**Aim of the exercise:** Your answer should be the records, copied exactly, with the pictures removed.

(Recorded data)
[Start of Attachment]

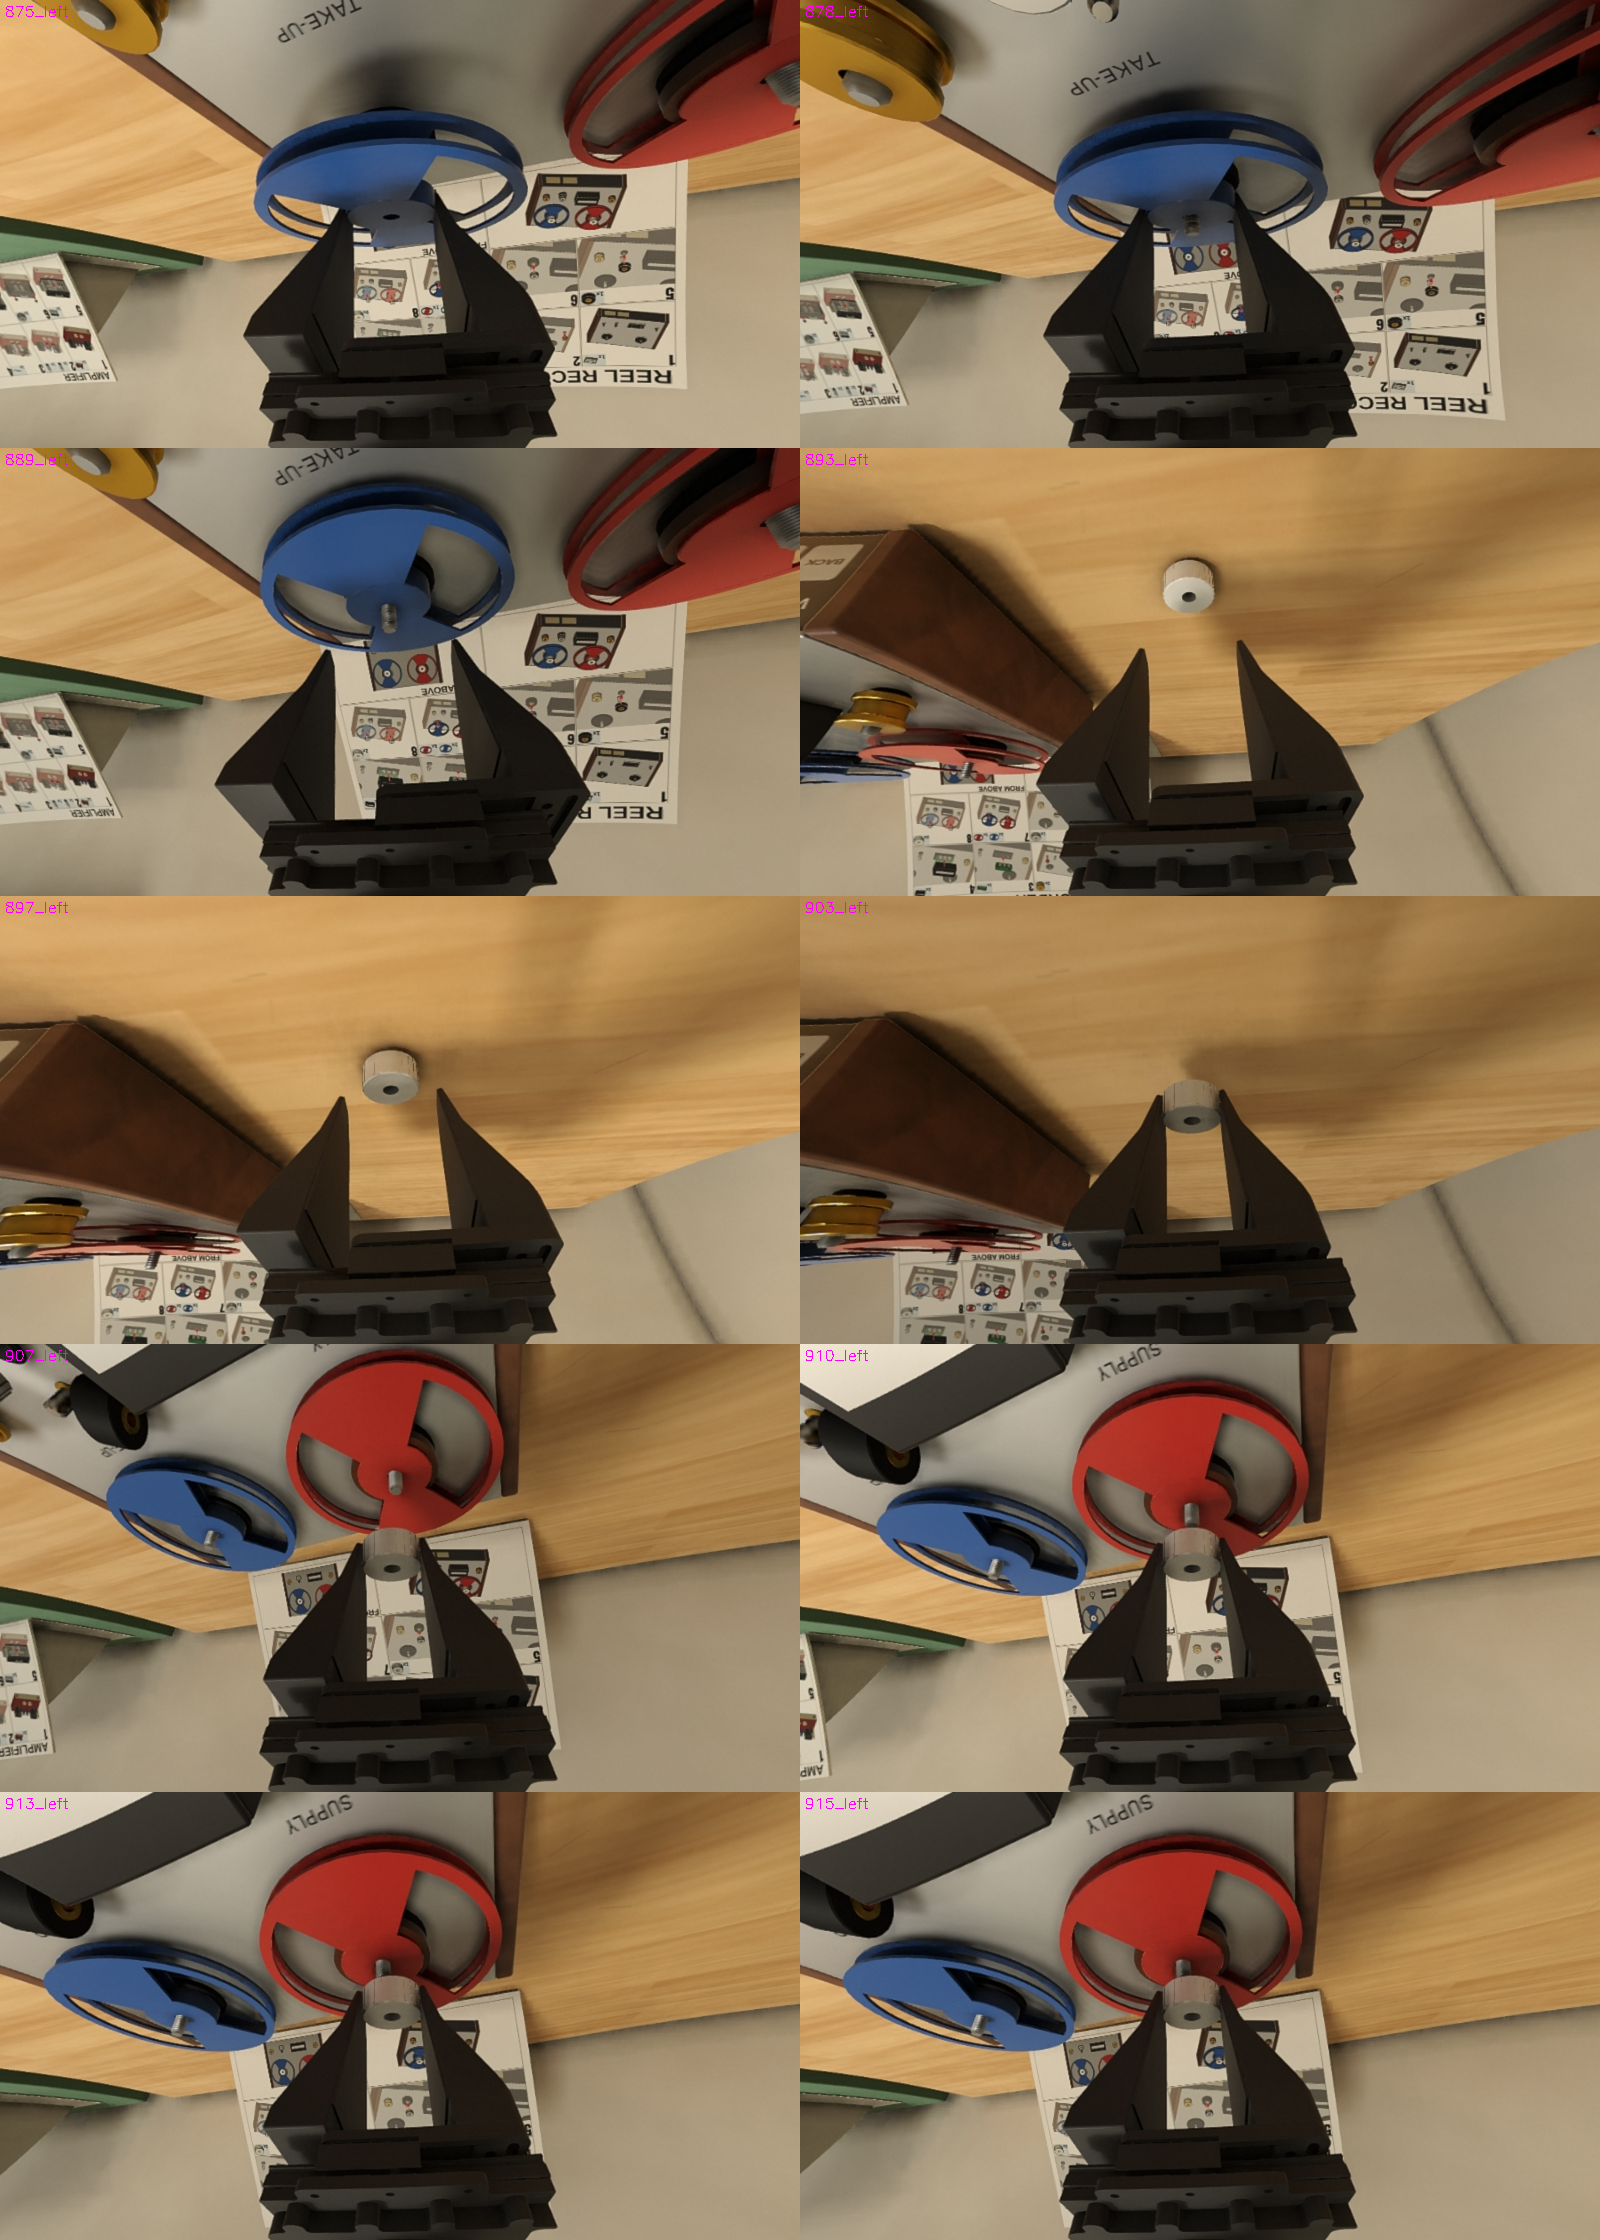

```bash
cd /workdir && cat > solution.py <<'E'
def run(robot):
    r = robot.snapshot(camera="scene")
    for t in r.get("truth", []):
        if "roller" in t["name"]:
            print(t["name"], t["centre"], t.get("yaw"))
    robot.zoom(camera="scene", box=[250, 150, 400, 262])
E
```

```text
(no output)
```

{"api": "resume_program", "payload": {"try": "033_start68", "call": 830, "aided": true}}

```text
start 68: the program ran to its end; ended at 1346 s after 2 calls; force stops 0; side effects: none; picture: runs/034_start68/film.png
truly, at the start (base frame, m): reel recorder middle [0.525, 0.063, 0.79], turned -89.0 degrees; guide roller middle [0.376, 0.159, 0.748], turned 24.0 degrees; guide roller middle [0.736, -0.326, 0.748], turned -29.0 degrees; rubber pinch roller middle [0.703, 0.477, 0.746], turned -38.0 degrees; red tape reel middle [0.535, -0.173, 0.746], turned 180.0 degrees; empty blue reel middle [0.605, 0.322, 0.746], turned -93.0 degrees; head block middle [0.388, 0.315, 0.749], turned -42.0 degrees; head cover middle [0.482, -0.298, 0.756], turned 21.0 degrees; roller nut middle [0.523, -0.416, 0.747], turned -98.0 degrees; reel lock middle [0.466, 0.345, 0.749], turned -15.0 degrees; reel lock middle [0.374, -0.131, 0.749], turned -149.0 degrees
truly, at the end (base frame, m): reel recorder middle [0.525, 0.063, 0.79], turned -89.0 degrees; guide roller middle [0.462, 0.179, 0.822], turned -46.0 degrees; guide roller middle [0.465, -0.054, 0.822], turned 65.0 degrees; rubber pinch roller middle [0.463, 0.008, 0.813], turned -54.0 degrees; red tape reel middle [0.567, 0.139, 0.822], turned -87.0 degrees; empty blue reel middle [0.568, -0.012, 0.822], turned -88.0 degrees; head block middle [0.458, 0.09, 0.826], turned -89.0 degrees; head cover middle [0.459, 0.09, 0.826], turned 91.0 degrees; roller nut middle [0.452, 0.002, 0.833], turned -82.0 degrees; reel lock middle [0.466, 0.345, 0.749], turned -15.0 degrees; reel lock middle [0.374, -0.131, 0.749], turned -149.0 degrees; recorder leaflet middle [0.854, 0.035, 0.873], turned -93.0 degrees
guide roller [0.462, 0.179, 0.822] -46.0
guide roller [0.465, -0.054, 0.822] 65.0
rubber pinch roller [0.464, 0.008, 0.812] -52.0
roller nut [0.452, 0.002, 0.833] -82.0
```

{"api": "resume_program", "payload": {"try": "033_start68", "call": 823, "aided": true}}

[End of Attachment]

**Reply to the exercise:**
```bash
cd /workdir && cat > solution.py <<'E'
def run(robot):
    r = robot.snapshot(camera="scene")
    for t in r.get("truth", []):
        if "roller" in t["name"]:
            print(t["name"], t["centre"], t.get("yaw"))
    robot.zoom(camera="scene", box=[250, 150, 400, 262])
E
```

```text
(no output)
```

{"api": "resume_program", "payload": {"try": "033_start68", "call": 830, "aided": true}}

```text
start 68: the program ran to its end; ended at 1346 s after 2 calls; force stops 0; side effects: none; picture: runs/034_start68/film.png
truly, at the start (base frame, m): reel recorder middle [0.525, 0.063, 0.79], turned -89.0 degrees; guide roller middle [0.376, 0.159, 0.748], turned 24.0 degrees; guide roller middle [0.736, -0.326, 0.748], turned -29.0 degrees; rubber pinch roller middle [0.703, 0.477, 0.746], turned -38.0 degrees; red tape reel middle [0.535, -0.173, 0.746], turned 180.0 degrees; empty blue reel middle [0.605, 0.322, 0.746], turned -93.0 degrees; head block middle [0.388, 0.315, 0.749], turned -42.0 degrees; head cover middle [0.482, -0.298, 0.756], turned 21.0 degrees; roller nut middle [0.523, -0.416, 0.747], turned -98.0 degrees; reel lock middle [0.466, 0.345, 0.749], turned -15.0 degrees; reel lock middle [0.374, -0.131, 0.749], turned -149.0 degrees
truly, at the end (base frame, m): reel recorder middle [0.525, 0.063, 0.79], turned -89.0 degrees; guide roller middle [0.462, 0.179, 0.822], turned -46.0 degrees; guide roller middle [0.465, -0.054, 0.822], turned 65.0 degrees; rubber pinch roller middle [0.463, 0.008, 0.813], turned -54.0 degrees; red tape reel middle [0.567, 0.139, 0.822], turned -87.0 degrees; empty blue reel middle [0.568, -0.012, 0.822], turned -88.0 degrees; head block middle [0.458, 0.09, 0.826], turned -89.0 degrees; head cover middle [0.459, 0.09, 0.826], turned 91.0 degrees; roller nut middle [0.452, 0.002, 0.833], turned -82.0 degrees; reel lock middle [0.466, 0.345, 0.749], turned -15.0 degrees; reel lock middle [0.374, -0.131, 0.749], turned -149.0 degrees; recorder leaflet middle [0.854, 0.035, 0.873], turned -93.0 degrees
guide roller [0.462, 0.179, 0.822] -46.0
guide roller [0.465, -0.054, 0.822] 65.0
rubber pinch roller [0.464, 0.008, 0.812] -52.0
roller nut [0.452, 0.002, 0.833] -82.0
```

{"api": "resume_program", "payload": {"try": "033_start68", "call": 823, "aided": true}}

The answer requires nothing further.